Warsaw or bust

I don’t quite know why, but there had been one thing in my bones telling me that getting to Warsaw would be a problem. After 13 hours on a train yesterday, it was a wise choice to stay overnight in Poznan. And yes, a late booked hotel cost ove 90 Euro, but it was worth it for a comfortable bed and a decent breakfast.

And this morning’s meal is accompanied by about a hundred personnel from thePolish army. I figure tha its probably best I don’t ask what they’re here for, though it could be the excellent waffle maker in the breakfast room. In fact, this is a buffet for Kings – cold and hot food of many varieties – much better than your average selection for this part of Europe.



Poznan Station is a maze of confusion. I manage to arrive via a side entrance to Platform 9, and slowly make my way through an underground passage towards this morning’s train. I know it leaves from Platform 3 but I don’t have a reservation. A small ticket window is staffed by a young man who speaks no English, but directs me through hand gestures to the main ticket office above. This time, I type my question into Google Translate – I’d like a first class reservation only to Warsaw. It seems a simple enough request but the woman is baffled, her computer repeatedly saying no. She summons a colleague, there is a discussion for what seems an age. I am finally issued with a ticket costing 1 Polish Zloty – about 30p.

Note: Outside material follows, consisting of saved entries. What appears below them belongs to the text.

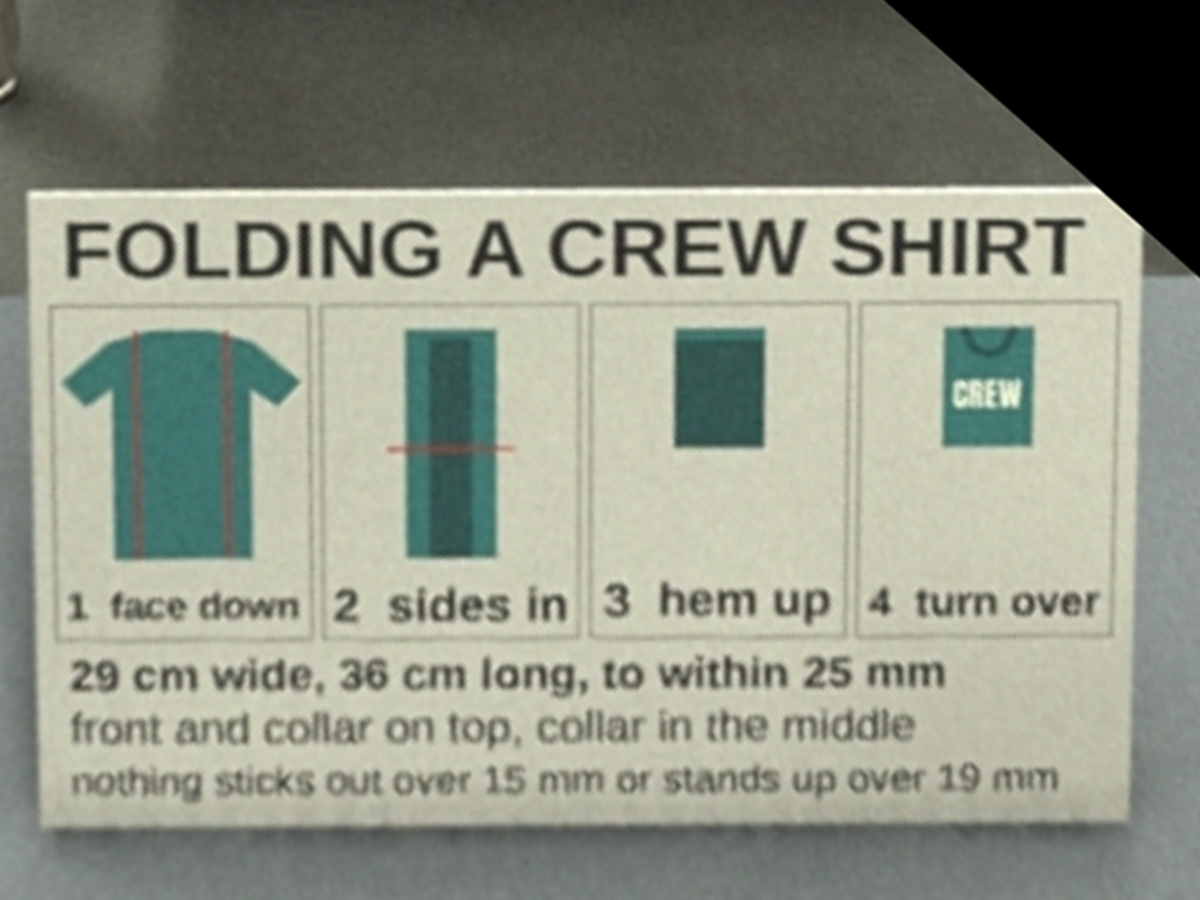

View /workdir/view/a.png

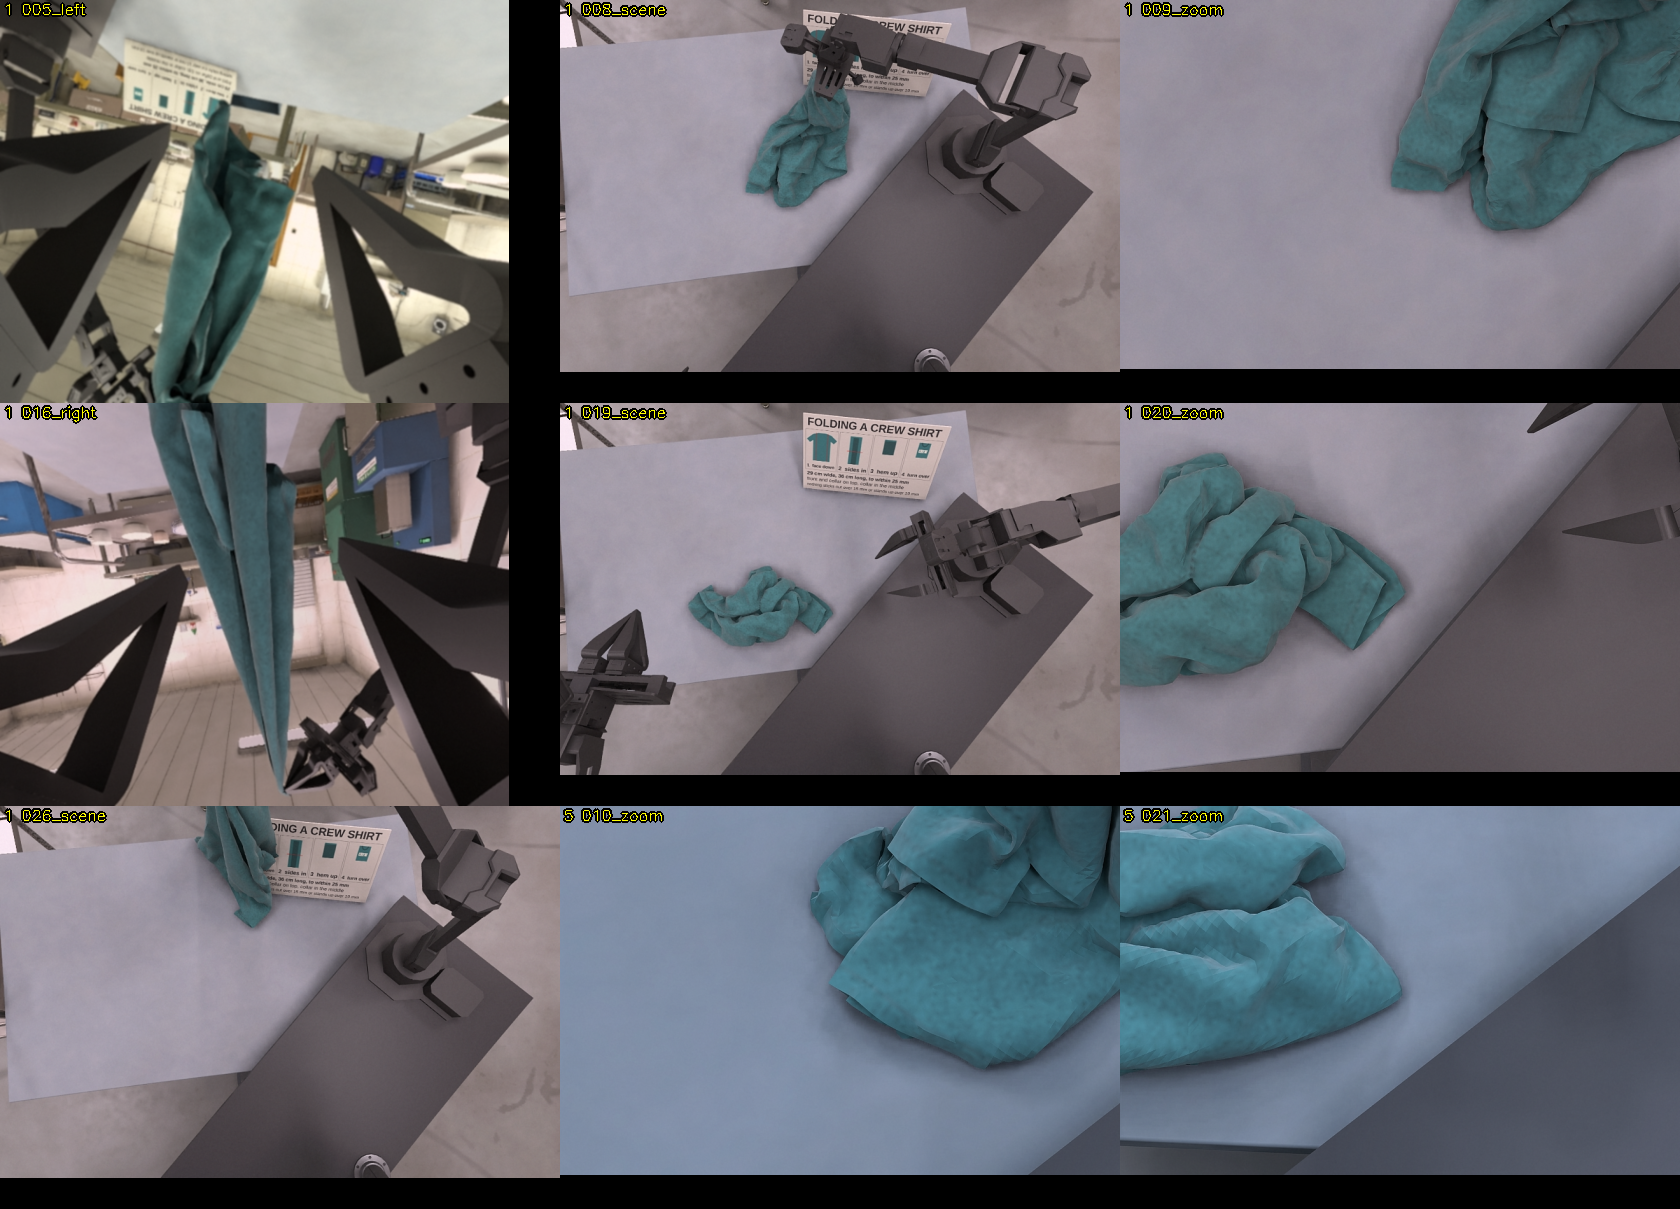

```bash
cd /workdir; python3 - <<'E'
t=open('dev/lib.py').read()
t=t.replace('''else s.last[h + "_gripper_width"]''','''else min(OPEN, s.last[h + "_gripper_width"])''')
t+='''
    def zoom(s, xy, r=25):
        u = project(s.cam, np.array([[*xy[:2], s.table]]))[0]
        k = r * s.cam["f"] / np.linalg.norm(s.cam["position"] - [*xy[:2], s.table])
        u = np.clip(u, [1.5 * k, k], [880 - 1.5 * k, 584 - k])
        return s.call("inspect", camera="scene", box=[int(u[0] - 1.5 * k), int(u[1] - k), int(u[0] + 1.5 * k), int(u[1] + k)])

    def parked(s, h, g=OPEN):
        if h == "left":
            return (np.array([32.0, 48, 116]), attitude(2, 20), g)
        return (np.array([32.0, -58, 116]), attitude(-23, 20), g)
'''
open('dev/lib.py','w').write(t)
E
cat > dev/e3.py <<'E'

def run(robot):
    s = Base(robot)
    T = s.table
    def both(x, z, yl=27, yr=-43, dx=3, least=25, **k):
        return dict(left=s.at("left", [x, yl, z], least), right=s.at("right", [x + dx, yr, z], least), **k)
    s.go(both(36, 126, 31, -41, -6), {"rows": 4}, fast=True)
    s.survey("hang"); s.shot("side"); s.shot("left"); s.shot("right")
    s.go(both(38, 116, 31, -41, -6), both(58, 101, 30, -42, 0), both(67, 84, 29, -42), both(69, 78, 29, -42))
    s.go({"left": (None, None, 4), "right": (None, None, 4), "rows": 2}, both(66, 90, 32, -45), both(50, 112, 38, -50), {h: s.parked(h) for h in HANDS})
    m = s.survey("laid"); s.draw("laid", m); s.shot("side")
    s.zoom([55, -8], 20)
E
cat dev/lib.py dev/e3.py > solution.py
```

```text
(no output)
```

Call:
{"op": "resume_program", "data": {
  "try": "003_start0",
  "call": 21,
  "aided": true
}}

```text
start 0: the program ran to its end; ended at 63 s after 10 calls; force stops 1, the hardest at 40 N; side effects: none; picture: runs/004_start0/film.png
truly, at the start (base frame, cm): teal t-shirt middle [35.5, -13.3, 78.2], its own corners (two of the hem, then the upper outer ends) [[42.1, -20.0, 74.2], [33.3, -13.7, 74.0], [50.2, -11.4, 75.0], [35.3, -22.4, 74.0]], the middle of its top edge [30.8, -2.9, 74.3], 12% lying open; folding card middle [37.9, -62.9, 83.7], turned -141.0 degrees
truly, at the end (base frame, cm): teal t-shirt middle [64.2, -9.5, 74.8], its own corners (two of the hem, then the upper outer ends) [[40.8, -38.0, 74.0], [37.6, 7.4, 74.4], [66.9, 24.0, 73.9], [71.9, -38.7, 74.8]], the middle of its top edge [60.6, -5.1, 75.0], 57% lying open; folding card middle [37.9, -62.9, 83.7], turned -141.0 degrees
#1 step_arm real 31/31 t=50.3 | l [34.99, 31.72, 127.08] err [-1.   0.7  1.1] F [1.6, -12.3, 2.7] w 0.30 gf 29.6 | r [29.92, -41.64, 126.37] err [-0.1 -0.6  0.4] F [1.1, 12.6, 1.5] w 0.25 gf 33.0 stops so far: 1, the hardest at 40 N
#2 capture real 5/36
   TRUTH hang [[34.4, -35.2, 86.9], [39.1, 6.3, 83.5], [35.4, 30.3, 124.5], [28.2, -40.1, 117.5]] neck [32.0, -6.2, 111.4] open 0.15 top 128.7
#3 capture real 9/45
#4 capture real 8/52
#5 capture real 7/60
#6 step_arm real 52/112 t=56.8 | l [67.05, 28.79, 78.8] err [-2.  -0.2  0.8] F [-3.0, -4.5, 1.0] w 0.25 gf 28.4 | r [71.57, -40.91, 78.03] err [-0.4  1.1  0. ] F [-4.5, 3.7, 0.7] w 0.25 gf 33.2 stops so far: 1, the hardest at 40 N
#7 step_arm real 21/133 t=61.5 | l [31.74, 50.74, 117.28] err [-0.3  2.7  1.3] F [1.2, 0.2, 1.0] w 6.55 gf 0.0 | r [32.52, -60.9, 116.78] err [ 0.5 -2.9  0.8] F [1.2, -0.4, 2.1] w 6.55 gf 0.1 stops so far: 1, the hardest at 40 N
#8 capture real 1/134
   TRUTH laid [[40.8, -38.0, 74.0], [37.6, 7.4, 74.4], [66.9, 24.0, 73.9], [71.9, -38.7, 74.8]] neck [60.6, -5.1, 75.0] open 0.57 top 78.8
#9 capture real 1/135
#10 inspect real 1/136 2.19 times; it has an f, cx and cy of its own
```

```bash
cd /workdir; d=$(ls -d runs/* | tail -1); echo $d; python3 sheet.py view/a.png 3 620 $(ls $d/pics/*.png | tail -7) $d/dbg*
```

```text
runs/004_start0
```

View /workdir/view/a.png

But then, there is more confusion. A train saying Warsaw arrives on Platform 3 but there is no sign of the car number on my ticket. I board anyway and eventually ask a member of staff. “This is not the correct train,” she barks. But it’s going to Warsaw? Another passenger intervenes : “This is a different train.” But it clearly says Warsaw? It turns out that two trains to Warsaw leave from alternate sides of the same platform within minutes of each other. One is an Express, the other is a slower service which stops at several intermediate stations. It adds about 45 minutes onto the travel time but after yesterday’s farce I am grateful to be going anywhere. Even if it is in second class.



Warsaw boasts Europe’s newest “Old Town”, because much of the original was of course destroyed in the Second World War. A 15 minute tram ride from the Central Station brings you to a pretty location, surrounded by walls, ramparts and the occasional palace. Doubtless these streets are crowded with tourists during the high season, but on a Tuesday in March there’s plenty of space to stretch the legs and take in the sights.





Having arrived almost a day late, it’s a quick canter through the main sights, though one demands a bit more time, and thought. The Warsaw Uprising memorial is a striking monument. The events of 1944 saw the people’s resistence attend to liberate the city from the Nazis. But it was a complex story, because the Soviets wanted a very different form of post-war Poland. As a result, the monument marking the event wasn’t built until 1989. At its heart are figures of people literally rising from the ground, whole all around are striking metallic columns, each telling the stories of those involved.



Back across town, you may be forgiven for thinking you’d landed in New York, because standing close to the main station is the impressive Palace of Culture and Science. One review calls it “Stalin’s gift to Warsaw”, though these days all references to him have been removed. There are museums, a theatre, a cinema and – for a bargain fee of around 5 Euros – an observation terrace at the top of the tower. Although it’s a sunny day, it’s a but windy up there.




What I like about this tower is that it’s all self service. There are no long queues, or any waiting for an attendant to tell you the history of the place before you ascend.

The evening takes me back to the Old Town. I had expected it to be busier than during the daytime but it’s still quiet. For the week before Easter this seems strange – then again, perhaps the holidays don’t start until the weekend. Either way, it makes for a very convivial, relaxed atmosphere.



It’s quite unlike any Old Town I’ve visited elesewhere in Eastern Europe. There are no loud groups, no obvious distract of bars or clubs. The most eciting thing this evening is the sound of Chopin coming from a recital inside a church. At Same Krafty they advertise the beers well – on the outside of the bar. They don’t taste too bad on the inside either.




Thanks to my enforced delay, I’ve only had a few hours to check out the headlines of Warsaw. Fortunately most of the main sights are within a faIrly compact area, and the abundance of trams, buses and a metro make it easy to get around. It would have been nice to stick around later into the evening, not least because Poland have beaten Wales in a dramatic Euro qualifier penalt shootout. But tomorrow is another early day – and for me, a new country to discover.